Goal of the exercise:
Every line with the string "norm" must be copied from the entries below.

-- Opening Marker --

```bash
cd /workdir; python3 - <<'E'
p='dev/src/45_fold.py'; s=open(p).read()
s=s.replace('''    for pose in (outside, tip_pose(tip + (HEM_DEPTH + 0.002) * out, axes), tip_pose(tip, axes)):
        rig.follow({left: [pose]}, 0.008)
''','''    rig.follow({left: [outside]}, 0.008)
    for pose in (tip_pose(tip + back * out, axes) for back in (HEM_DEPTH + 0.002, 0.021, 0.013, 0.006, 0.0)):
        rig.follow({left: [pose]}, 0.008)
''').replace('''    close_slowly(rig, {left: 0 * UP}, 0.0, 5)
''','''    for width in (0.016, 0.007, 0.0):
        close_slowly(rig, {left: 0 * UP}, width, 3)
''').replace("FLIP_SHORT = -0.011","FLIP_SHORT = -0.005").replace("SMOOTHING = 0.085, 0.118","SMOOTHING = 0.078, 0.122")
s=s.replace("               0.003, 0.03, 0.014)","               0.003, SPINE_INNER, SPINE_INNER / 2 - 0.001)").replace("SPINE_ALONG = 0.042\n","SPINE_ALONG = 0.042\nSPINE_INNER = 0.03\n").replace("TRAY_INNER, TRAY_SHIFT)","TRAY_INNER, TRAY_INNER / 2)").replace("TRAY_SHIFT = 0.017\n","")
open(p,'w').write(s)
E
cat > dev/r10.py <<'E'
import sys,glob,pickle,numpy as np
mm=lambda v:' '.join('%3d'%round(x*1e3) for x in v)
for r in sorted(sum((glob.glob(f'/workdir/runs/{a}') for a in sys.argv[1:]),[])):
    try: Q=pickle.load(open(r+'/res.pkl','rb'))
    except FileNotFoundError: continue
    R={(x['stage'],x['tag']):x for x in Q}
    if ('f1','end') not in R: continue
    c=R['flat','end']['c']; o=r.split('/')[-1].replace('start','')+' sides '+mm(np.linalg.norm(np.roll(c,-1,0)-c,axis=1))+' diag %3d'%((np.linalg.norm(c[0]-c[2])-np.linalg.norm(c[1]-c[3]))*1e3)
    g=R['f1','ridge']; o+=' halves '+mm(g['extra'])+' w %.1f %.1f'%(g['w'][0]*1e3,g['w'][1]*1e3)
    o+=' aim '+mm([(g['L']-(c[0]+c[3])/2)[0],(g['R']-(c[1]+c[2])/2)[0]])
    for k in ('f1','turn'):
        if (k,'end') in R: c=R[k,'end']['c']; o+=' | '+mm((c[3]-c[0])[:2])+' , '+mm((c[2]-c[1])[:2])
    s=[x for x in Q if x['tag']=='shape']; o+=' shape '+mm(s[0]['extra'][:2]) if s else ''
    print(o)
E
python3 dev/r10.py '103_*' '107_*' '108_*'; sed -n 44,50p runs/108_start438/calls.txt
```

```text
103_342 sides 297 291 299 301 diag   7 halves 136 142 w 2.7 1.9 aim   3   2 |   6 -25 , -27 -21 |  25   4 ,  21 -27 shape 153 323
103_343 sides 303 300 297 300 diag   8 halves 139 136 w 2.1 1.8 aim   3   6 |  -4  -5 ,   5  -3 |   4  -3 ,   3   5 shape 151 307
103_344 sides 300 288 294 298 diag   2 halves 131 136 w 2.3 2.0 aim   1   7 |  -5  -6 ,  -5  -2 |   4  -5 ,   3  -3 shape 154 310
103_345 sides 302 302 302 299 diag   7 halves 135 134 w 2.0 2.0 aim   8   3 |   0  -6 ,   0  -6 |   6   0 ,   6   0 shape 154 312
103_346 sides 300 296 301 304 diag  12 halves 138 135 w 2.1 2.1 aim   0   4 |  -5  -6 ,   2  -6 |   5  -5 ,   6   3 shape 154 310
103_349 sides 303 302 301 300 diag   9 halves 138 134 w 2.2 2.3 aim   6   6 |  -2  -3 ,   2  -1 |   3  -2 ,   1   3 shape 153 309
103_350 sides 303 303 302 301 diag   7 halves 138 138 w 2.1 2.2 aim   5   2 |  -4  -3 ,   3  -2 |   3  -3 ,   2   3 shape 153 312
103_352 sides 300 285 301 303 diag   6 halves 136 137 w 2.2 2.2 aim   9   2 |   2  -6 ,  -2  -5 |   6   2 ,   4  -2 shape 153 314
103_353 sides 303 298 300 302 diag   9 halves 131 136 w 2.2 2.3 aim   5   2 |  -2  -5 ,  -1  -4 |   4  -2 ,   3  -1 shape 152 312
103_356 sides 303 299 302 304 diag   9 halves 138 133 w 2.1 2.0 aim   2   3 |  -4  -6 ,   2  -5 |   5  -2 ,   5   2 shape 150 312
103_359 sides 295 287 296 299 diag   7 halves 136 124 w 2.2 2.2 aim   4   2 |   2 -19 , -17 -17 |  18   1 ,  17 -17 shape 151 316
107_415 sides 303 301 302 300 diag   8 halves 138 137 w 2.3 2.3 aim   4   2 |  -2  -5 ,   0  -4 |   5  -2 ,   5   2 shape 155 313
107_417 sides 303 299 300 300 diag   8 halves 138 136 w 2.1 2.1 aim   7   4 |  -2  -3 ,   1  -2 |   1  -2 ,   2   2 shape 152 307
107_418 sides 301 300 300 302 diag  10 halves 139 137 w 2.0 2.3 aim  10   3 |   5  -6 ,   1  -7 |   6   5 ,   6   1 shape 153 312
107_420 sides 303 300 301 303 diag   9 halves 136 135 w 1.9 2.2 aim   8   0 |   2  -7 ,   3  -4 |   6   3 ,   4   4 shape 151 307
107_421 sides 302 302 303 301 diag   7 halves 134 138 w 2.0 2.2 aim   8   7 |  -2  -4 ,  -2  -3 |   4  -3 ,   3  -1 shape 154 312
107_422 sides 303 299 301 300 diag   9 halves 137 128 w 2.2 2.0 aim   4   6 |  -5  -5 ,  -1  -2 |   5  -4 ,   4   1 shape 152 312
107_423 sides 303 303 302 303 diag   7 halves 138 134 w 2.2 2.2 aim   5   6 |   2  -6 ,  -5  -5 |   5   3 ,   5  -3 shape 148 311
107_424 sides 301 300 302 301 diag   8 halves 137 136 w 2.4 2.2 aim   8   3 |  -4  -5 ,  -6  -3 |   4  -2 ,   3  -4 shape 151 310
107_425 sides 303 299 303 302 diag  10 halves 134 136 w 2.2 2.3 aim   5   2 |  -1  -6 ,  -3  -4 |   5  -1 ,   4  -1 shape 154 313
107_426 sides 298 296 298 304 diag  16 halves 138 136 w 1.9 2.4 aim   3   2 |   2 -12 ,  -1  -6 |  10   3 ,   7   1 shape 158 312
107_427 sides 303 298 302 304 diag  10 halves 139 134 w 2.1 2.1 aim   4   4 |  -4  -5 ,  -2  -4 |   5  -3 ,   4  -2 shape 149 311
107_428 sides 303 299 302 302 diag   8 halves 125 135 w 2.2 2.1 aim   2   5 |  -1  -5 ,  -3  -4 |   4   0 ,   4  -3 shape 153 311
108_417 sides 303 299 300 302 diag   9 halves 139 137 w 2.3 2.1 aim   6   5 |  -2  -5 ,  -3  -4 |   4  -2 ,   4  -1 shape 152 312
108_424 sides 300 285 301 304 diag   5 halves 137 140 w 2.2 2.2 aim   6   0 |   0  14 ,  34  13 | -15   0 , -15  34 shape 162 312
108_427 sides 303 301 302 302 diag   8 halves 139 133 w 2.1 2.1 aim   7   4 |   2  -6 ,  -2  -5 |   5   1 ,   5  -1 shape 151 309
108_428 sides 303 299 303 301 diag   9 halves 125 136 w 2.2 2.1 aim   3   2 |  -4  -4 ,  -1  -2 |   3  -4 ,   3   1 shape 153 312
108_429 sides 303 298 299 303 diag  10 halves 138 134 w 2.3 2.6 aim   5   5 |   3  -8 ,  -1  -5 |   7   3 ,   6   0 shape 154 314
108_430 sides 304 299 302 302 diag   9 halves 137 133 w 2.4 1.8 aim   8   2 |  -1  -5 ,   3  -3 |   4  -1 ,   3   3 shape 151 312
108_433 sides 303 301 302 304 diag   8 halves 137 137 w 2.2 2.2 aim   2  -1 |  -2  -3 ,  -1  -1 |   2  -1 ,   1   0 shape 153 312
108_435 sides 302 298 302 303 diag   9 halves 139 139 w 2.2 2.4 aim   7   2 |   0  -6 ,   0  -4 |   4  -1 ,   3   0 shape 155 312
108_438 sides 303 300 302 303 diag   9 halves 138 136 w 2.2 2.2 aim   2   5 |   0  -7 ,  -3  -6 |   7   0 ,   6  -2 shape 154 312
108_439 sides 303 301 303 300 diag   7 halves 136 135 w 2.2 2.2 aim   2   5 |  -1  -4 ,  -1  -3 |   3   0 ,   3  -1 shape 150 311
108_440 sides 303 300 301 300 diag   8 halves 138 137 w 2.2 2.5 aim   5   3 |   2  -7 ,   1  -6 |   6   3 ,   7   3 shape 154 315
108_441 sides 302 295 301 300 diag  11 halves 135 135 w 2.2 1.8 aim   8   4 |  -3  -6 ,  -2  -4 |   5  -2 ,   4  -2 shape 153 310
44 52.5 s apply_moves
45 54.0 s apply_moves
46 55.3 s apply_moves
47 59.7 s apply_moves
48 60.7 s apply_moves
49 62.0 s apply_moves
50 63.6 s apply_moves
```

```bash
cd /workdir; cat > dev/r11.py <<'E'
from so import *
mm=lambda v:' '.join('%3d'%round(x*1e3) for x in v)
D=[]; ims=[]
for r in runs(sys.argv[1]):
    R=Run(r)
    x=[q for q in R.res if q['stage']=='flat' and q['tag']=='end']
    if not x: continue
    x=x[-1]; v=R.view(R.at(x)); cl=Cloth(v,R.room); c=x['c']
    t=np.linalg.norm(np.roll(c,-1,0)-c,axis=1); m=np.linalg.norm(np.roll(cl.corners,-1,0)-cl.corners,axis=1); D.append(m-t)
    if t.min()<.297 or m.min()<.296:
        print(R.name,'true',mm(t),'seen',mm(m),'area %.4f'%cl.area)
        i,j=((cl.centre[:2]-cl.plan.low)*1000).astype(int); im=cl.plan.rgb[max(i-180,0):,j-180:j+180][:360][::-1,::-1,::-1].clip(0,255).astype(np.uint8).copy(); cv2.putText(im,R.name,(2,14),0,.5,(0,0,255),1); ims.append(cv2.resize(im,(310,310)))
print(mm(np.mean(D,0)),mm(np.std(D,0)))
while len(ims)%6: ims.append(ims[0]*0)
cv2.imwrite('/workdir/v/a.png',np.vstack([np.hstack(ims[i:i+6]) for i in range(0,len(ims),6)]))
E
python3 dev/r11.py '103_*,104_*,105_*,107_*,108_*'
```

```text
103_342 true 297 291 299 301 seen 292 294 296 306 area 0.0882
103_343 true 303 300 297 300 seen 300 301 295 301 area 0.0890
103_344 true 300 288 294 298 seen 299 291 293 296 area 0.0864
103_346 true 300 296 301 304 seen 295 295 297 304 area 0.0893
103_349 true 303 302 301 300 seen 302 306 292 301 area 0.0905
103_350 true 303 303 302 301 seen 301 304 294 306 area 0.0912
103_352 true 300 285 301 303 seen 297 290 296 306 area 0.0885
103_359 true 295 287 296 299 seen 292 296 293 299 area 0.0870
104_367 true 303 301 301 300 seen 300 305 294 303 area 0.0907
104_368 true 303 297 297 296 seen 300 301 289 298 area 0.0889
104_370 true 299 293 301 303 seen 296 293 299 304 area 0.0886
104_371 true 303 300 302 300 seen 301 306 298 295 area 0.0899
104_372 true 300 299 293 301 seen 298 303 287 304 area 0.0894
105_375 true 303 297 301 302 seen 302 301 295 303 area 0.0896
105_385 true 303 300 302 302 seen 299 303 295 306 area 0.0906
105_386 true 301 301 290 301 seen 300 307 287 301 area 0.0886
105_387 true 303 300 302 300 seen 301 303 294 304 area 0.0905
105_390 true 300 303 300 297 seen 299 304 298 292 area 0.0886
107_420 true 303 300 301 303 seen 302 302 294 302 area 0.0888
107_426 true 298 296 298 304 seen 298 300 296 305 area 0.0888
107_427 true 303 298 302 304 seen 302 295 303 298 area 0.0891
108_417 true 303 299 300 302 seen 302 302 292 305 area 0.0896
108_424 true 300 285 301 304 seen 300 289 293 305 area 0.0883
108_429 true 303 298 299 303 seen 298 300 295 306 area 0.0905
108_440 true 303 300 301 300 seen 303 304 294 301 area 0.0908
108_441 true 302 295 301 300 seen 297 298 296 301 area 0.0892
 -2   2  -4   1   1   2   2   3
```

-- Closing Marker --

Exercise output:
    c=R['flat','end']['c']; o=r.split('/')[-1].replace('start','')+' sides '+mm(np.linalg.norm(np.roll(c,-1,0)-c,axis=1))+' diag %3d'%((np.linalg.norm(c[0]-c[2])-np.linalg.norm(c[1]-c[3]))*1e3)
    t=np.linalg.norm(np.roll(c,-1,0)-c,axis=1); m=np.linalg.norm(np.roll(cl.corners,-1,0)-cl.corners,axis=1); D.append(m-t)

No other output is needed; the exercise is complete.